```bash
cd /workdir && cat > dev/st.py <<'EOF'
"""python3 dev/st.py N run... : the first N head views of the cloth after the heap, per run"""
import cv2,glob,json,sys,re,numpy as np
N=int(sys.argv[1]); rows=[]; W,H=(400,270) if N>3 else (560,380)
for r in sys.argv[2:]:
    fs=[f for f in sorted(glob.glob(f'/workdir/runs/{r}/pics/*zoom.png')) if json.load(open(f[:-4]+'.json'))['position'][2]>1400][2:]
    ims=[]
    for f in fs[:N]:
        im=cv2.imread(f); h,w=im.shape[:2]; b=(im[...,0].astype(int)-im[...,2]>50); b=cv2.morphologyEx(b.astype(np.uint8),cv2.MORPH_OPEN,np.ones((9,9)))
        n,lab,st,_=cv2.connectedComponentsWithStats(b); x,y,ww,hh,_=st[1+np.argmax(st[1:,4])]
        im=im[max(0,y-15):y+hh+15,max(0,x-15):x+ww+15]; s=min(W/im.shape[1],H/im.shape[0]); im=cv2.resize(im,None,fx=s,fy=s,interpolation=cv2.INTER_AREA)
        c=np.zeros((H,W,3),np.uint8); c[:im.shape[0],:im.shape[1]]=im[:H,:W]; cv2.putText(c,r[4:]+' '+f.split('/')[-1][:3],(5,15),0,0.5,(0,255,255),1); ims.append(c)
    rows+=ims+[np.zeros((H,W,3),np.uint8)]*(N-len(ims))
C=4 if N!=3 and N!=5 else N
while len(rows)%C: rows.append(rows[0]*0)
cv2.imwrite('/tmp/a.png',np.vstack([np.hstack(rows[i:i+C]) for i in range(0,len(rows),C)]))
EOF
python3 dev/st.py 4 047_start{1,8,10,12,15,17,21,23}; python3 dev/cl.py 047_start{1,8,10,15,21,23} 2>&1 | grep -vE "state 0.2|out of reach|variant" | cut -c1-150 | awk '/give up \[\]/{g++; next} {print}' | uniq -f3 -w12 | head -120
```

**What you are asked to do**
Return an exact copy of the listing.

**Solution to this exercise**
```bash
cd /workdir && cat > dev/st.py <<'EOF'
"""python3 dev/st.py N run... : the first N head views of the cloth after the heap, per run"""
import cv2,glob,json,sys,re,numpy as np
N=int(sys.argv[1]); rows=[]; W,H=(400,270) if N>3 else (560,380)
for r in sys.argv[2:]:
    fs=[f for f in sorted(glob.glob(f'/workdir/runs/{r}/pics/*zoom.png')) if json.load(open(f[:-4]+'.json'))['position'][2]>1400][2:]
    ims=[]
    for f in fs[:N]:
        im=cv2.imread(f); h,w=im.shape[:2]; b=(im[...,0].astype(int)-im[...,2]>50); b=cv2.morphologyEx(b.astype(np.uint8),cv2.MORPH_OPEN,np.ones((9,9)))
        n,lab,st,_=cv2.connectedComponentsWithStats(b); x,y,ww,hh,_=st[1+np.argmax(st[1:,4])]
        im=im[max(0,y-15):y+hh+15,max(0,x-15):x+ww+15]; s=min(W/im.shape[1],H/im.shape[0]); im=cv2.resize(im,None,fx=s,fy=s,interpolation=cv2.INTER_AREA)
        c=np.zeros((H,W,3),np.uint8); c[:im.shape[0],:im.shape[1]]=im[:H,:W]; cv2.putText(c,r[4:]+' '+f.split('/')[-1][:3],(5,15),0,0.5,(0,255,255),1); ims.append(c)
    rows+=ims+[np.zeros((H,W,3),np.uint8)]*(N-len(ims))
C=4 if N!=3 and N!=5 else N
while len(rows)%C: rows.append(rows[0]*0)
cv2.imwrite('/tmp/a.png',np.vstack([np.hstack(rows[i:i+C]) for i in range(0,len(rows),C)]))
EOF
python3 dev/st.py 4 047_start{1,8,10,12,15,17,21,23}; python3 dev/cl.py 047_start{1,8,10,15,21,23} 2>&1 | grep -vE "state 0.2|out of reach|variant" | cut -c1-150 | awk '/give up \[\]/{g++; next} {print}' | uniq -f3 -w12 | head -120
```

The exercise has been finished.